Rullende som en ball
Rolling Like a Ball is a dynamic Pilates exercise that strengthens the core muscles, improves balance and massages the spine. This exercise helps you develop good body control by engaging your abdominal muscles through a controlled rolling back and forth on your back.
Correct execution
How to perform Rolling Like a Ball correctly:
- Sit on the mat with your knees pulled in towards your chest and your feet off the floor.
- Keep your hands on your calves or ankles, and round your back so that you are balancing on your sit bones.
- Keep your chin towards your chest and pull your abs in to maintain your balance.

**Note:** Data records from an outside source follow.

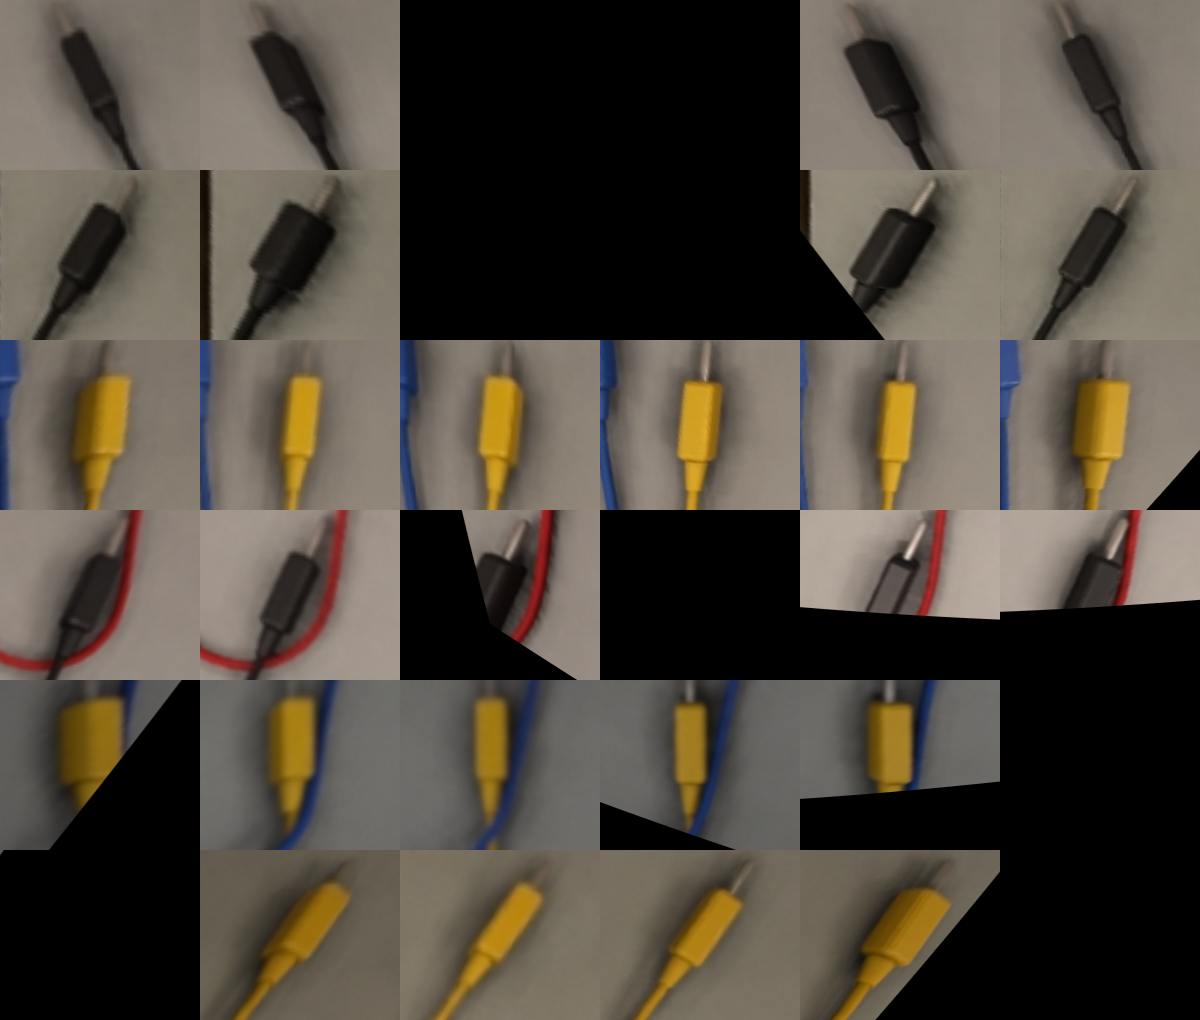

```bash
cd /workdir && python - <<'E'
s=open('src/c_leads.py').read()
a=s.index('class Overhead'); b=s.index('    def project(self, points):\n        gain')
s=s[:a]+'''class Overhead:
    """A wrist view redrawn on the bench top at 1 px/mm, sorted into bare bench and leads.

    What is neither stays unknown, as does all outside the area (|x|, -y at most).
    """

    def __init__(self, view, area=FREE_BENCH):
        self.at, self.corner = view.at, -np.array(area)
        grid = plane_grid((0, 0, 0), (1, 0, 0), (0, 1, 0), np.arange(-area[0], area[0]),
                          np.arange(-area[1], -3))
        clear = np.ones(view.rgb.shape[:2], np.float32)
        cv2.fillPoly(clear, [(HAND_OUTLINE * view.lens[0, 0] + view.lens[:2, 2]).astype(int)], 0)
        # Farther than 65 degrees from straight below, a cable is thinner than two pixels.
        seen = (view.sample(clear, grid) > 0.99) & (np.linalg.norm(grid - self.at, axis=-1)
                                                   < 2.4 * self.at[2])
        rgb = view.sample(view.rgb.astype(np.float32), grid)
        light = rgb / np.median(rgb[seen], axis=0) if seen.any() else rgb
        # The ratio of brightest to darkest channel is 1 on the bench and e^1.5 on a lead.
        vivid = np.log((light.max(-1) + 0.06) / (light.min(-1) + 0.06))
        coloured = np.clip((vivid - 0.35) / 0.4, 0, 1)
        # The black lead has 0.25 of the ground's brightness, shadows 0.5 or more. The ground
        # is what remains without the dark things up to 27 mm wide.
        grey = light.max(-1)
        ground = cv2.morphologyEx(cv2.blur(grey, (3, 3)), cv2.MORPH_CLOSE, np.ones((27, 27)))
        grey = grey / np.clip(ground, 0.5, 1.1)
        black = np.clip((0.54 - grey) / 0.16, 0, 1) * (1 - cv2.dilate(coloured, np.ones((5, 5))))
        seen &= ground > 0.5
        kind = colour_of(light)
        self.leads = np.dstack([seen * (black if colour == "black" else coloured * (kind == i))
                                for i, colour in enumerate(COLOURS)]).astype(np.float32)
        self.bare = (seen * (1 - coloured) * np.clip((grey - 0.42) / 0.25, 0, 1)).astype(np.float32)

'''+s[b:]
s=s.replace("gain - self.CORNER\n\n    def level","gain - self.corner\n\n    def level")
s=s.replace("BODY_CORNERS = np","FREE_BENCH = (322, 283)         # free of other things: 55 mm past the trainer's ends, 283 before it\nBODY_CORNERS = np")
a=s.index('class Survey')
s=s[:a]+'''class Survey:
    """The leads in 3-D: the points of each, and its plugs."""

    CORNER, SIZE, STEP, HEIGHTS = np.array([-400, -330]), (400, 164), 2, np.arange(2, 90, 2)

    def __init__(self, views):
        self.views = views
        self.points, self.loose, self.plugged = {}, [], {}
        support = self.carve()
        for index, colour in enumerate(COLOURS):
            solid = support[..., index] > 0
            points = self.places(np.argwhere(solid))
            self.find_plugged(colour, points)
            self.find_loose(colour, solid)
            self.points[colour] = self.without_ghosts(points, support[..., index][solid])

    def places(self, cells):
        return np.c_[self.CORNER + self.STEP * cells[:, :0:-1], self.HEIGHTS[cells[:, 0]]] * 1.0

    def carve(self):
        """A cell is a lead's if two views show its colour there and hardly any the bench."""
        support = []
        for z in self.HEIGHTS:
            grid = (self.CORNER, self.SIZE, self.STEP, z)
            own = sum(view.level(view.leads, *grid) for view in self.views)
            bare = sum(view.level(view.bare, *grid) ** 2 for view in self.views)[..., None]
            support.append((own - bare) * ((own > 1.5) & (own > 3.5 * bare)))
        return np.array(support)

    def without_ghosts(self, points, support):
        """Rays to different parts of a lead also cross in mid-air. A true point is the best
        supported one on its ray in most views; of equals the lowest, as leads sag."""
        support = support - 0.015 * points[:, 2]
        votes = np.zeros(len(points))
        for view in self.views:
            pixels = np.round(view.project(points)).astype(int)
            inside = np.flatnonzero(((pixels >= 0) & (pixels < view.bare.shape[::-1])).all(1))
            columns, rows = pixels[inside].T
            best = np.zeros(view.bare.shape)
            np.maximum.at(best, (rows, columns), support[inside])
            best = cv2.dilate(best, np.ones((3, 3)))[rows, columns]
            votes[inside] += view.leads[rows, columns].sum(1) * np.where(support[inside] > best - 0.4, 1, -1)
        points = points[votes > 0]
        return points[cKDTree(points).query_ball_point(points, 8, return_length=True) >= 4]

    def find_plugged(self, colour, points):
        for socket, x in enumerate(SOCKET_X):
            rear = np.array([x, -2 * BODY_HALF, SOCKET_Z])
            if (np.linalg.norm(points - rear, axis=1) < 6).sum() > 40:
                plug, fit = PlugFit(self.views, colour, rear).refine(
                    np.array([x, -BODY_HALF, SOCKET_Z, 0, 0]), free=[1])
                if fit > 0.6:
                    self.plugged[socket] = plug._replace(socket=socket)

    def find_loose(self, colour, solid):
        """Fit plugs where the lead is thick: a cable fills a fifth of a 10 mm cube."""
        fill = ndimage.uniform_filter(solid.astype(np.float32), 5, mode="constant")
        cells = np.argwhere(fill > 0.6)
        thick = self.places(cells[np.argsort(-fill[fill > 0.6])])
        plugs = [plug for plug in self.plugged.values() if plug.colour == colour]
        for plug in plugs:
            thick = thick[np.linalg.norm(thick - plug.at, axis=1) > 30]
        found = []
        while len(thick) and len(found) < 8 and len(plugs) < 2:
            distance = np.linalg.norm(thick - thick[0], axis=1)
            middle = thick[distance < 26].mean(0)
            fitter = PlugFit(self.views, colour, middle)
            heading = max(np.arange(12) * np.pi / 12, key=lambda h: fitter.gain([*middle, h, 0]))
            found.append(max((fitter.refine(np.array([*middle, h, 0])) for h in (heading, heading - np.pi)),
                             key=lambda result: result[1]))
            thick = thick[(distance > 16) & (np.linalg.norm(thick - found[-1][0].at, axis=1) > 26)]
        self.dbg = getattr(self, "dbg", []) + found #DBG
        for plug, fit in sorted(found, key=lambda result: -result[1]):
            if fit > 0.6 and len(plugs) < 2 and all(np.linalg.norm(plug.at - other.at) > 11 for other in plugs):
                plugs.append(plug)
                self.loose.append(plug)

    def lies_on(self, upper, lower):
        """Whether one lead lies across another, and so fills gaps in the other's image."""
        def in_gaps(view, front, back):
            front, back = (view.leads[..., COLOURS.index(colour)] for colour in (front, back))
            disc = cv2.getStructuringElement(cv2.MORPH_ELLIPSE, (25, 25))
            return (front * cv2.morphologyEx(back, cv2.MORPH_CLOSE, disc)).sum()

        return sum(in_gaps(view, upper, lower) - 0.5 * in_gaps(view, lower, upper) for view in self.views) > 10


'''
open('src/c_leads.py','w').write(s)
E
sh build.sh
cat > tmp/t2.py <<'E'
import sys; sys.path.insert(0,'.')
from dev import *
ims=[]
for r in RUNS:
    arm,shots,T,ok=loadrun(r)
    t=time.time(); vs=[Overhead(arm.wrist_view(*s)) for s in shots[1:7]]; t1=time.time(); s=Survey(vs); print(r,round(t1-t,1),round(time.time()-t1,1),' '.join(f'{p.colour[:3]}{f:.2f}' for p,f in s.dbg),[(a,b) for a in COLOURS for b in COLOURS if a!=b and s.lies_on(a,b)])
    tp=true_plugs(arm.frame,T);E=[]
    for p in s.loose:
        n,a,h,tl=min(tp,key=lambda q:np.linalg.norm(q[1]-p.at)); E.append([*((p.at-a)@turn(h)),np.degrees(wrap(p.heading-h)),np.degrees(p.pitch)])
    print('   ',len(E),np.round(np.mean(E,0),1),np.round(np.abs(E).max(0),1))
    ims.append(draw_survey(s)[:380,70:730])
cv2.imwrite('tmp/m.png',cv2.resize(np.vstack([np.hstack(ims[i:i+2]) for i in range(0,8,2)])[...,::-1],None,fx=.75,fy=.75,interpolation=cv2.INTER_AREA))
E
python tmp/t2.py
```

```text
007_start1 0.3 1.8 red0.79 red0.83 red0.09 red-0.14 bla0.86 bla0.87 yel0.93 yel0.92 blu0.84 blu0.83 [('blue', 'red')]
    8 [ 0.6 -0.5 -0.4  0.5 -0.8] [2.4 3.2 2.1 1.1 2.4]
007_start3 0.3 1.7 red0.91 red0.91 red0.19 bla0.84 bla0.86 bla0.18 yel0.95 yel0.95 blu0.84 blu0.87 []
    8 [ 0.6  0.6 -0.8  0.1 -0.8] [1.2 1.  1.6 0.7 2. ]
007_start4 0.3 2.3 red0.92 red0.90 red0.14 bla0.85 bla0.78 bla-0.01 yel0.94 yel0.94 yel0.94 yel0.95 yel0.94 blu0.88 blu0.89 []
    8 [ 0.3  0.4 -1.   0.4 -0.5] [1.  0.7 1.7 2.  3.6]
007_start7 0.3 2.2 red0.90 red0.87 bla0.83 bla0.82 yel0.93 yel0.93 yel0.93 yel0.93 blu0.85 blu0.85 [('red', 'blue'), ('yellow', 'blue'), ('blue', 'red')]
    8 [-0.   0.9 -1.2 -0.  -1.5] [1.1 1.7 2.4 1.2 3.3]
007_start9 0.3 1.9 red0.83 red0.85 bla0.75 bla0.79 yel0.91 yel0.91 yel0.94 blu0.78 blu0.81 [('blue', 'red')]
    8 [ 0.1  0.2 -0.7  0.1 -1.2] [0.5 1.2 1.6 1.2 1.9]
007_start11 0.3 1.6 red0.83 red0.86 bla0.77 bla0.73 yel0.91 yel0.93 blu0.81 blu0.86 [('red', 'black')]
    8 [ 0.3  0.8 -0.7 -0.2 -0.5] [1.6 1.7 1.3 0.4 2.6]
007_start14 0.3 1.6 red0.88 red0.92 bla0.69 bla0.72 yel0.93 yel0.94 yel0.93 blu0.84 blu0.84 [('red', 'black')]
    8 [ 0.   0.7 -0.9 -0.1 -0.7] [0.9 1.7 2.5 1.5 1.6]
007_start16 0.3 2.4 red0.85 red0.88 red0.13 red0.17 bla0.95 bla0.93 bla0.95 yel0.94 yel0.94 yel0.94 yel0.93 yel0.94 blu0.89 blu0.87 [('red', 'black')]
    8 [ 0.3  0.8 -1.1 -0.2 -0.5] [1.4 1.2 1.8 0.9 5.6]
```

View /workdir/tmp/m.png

- Inhale and roll back until your shoulders touch the mat without rolling your neck.
- Exhale and roll back to the starting position, keeping your feet in the air.
Common errors
Avoid these common mistakes to get the most out of your exercise:
- Roll on the neck: Make sure you only roll back to the shoulders to avoid pressure on the neck.
- Lack of core stabilization: Keep your abs engaged at all times to ensure controlled rolling.
- For stiff movements: Keep your back rounded and relaxed to achieve a fluid movement.
Video Demonstrations
These videos demonstrate the correct technique for Rolling Like a Ball :
Modifications and variants
Adapt the exercise to your level:
- Beginners: Keep your feet closer to the floor for better balance if it's difficult to keep them in the air.
- Advanced: Perform the exercise with straight legs to challenge the core more intensively.
Number of repetitions and sets
Perform Rolling Like a Ball for 2-3 sets of 8-10 repetitions , focusing on fluid movement and balance.
Breathing technique
Inhale as you roll backwards, and exhale as you roll forwards. This breathing contributes to controlled movement and stabilization of the core muscles.